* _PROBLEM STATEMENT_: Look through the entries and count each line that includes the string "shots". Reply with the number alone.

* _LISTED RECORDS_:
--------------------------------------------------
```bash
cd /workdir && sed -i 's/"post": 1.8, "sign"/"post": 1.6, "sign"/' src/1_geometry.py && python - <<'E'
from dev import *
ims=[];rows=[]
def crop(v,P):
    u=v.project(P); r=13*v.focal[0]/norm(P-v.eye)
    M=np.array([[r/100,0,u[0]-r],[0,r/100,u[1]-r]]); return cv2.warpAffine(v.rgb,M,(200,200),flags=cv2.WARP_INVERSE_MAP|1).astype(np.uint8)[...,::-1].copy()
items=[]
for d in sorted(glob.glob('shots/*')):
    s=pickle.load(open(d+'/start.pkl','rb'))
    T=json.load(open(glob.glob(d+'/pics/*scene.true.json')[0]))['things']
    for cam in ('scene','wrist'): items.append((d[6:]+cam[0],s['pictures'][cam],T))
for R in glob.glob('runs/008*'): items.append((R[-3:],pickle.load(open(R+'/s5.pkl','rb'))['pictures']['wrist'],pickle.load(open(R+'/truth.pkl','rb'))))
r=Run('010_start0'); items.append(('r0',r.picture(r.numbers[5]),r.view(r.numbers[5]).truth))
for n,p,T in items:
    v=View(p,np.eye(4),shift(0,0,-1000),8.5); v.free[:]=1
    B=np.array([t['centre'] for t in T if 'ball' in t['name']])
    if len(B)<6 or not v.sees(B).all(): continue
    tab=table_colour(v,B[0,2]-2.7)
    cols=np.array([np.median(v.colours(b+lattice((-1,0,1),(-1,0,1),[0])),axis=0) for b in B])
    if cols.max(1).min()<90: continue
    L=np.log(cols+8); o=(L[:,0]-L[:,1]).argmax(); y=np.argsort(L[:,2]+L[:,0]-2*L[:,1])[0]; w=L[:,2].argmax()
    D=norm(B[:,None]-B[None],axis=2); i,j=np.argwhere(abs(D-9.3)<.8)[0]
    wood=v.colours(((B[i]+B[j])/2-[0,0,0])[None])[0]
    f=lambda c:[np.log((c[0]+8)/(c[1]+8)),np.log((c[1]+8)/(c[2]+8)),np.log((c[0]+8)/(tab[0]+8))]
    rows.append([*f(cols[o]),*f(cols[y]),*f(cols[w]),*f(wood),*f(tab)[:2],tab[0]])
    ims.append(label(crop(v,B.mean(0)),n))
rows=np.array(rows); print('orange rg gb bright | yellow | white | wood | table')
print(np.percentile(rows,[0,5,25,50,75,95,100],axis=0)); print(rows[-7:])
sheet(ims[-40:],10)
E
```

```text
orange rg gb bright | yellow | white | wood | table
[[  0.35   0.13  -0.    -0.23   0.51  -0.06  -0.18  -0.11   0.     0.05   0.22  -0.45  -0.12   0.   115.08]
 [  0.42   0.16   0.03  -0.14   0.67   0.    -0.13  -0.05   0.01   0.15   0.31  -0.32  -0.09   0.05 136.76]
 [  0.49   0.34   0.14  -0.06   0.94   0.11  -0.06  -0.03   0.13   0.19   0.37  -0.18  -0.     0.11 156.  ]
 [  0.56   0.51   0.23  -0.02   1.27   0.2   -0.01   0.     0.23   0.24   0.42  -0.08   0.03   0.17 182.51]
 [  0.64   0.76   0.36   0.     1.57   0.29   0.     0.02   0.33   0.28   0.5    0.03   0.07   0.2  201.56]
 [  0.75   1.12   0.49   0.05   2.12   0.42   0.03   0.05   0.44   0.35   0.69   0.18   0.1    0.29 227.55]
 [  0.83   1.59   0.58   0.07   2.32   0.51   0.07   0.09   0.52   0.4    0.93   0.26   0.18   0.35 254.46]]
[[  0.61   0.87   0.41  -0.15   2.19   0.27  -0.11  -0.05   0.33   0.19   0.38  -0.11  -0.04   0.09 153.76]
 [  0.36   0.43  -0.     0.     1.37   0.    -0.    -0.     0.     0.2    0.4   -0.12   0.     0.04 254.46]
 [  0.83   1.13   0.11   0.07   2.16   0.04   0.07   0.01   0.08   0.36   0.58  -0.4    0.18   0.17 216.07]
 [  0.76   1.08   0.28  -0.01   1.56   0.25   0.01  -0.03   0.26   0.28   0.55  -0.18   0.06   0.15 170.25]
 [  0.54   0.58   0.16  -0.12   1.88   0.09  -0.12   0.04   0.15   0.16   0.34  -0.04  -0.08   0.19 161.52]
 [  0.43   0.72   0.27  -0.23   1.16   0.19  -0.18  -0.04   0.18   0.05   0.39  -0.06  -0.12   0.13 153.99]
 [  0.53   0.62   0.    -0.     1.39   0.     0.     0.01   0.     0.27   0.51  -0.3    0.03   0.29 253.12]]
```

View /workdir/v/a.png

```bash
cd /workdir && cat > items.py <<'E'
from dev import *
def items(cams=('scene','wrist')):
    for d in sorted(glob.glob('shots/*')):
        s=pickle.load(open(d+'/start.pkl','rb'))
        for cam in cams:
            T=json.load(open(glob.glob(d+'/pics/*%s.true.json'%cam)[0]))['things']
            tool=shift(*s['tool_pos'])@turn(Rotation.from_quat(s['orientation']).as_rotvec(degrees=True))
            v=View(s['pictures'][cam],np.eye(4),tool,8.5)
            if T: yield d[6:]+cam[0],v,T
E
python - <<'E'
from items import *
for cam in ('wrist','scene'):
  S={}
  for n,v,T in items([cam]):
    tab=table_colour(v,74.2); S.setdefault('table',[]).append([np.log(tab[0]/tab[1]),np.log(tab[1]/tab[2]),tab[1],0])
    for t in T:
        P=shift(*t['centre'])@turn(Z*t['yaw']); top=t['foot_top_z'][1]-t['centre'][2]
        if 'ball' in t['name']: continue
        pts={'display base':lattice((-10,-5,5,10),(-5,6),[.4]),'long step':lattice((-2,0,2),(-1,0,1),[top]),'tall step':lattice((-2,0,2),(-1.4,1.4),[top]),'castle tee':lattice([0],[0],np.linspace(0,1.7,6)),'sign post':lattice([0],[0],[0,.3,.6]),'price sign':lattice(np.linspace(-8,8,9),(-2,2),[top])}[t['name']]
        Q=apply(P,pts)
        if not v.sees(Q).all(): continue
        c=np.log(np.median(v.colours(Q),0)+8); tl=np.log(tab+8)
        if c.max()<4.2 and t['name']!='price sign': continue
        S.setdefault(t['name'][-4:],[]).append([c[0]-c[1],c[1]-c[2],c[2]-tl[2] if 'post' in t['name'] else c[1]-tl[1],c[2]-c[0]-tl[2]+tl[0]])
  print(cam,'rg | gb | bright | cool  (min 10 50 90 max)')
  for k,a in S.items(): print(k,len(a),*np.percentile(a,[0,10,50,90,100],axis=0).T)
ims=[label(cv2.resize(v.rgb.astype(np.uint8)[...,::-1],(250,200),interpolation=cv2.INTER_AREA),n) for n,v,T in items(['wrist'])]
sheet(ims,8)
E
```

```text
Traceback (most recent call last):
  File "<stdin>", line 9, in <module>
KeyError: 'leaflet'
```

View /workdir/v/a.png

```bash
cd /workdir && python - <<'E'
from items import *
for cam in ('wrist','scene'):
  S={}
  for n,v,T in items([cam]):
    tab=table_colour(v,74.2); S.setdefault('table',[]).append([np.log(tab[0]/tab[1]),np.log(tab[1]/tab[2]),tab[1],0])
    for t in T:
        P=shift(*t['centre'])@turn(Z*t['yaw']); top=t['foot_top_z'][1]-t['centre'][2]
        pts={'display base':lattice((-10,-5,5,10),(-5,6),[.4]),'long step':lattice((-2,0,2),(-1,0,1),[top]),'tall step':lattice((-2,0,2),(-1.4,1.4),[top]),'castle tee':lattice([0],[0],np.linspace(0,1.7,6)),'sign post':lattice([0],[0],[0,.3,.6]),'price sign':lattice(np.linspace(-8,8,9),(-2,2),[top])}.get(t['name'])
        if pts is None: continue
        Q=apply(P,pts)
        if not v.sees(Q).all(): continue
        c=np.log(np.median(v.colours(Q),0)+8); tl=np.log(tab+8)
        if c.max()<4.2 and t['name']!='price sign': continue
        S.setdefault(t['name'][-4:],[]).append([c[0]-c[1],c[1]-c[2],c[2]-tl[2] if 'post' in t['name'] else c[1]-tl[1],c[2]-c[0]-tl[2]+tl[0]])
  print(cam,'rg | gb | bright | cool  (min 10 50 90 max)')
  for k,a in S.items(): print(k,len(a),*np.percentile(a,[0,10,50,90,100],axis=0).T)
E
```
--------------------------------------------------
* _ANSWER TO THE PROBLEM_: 2